The catch on the old rusty gate was stuck and she had to heave against it to get it to unlatch. But it still didn’t move even once it was undone, and all the pushing and cursing she expended on it could not make it budge.
‘Crap, crap and double crap,’ she cursed.
She swung her head around toward the glow in the paddock, feeling momentarily guilty about swearing. The light drew ever closer but she still could not make out who it was. An involuntary quiver caused her arm to shake and the lantern to tip. Samantha fought to steady it before it fell onto the ground. The flame ebbed and spluttered but remained lit. It was then that she saw the body of her pony on the other side of the gate.
No,’ she whispered. ‘Pip, Pip get up, please.’
But when she reached out to touch the pony’s neck she knew that it wasn’t possible. Nor was it possible for the goat nearby, whose body was stiffened and beginning to bloat, to ever stand again.
They were both dead.
‘No! No! Why?’ she howled.
Tears flooded as the pain of loss hit her like a punch to the stomach. Her head reeled with the tragedy of the situation. It took a few seconds before she comprehended that these creatures had not died by accident. An icy tingle went up her spine and her mouth became quite dry. Samantha swallowed hard. The light had disappeared behind the garden shed. When it re-emerged she wanted to greet whomever with dignity, not blubbering like some kindergarten child.
The brightness was not emitted from a torch or lamp; it came from the creature itself. It was tall and slim and most certainly not human. A malicious smile appeared to cross its face as the thing moved ever closer. It exposed clusters of needle-like teeth that dripped with a greenish-yellow liquid.
This time when Samantha trembled the lantern did hit the ground, and the darkness embraced her.
The light of dawn fell upon the small farmyard. The wheat in the paddock seemed to sing in the gusty wind. It was the only sign of life for a very long way.
The End
“Reaping” Copyright © 2010 by Pam Farley, All Rights Reserved
wow that was amazing i would never of thought it was an alien or a monster i thought it was a person killing her animals.
my brother nicholi is a loser
Sorry, but this was just a mediocre story written by someone who is not a good writer. It started off good, lots of “show rather than tell.” But everything that happened was soooooooooooooo predictable. And THAT means it was not scary.

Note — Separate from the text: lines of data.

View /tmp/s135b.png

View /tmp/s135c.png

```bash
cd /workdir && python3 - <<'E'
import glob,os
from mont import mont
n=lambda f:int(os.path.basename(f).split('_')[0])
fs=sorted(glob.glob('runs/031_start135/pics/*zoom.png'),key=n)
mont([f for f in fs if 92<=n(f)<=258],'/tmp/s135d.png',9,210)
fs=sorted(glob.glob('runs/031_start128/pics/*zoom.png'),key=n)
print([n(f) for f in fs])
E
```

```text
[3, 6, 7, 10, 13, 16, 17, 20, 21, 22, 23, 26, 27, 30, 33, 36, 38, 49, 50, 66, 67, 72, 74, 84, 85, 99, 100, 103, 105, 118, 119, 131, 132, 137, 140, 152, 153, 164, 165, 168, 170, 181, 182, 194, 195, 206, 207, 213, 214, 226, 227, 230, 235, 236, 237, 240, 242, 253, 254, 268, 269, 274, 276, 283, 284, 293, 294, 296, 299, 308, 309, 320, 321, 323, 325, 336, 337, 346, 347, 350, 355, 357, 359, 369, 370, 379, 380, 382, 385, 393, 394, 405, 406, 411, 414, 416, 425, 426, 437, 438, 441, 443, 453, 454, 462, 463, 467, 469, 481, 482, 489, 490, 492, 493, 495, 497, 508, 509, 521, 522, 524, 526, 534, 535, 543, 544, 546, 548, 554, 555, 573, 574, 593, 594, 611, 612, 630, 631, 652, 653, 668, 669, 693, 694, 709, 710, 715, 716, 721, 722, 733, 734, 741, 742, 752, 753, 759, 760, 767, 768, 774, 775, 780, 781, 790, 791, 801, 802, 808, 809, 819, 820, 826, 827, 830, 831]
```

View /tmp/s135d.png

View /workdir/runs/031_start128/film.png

it was so predictable i mean sooooooooooooooooo it was not what i thought it would be but good plot to it even if a little scary
i didn”t read it yet
whoah this weblog is great i really like studying your articles. Stay up the great work! You know, lots of people are searching round for this info, you can help them greatly.
That was a really great story. I enjoyed the suspense, How it left you hanging of what happened to samantha and who that thing was.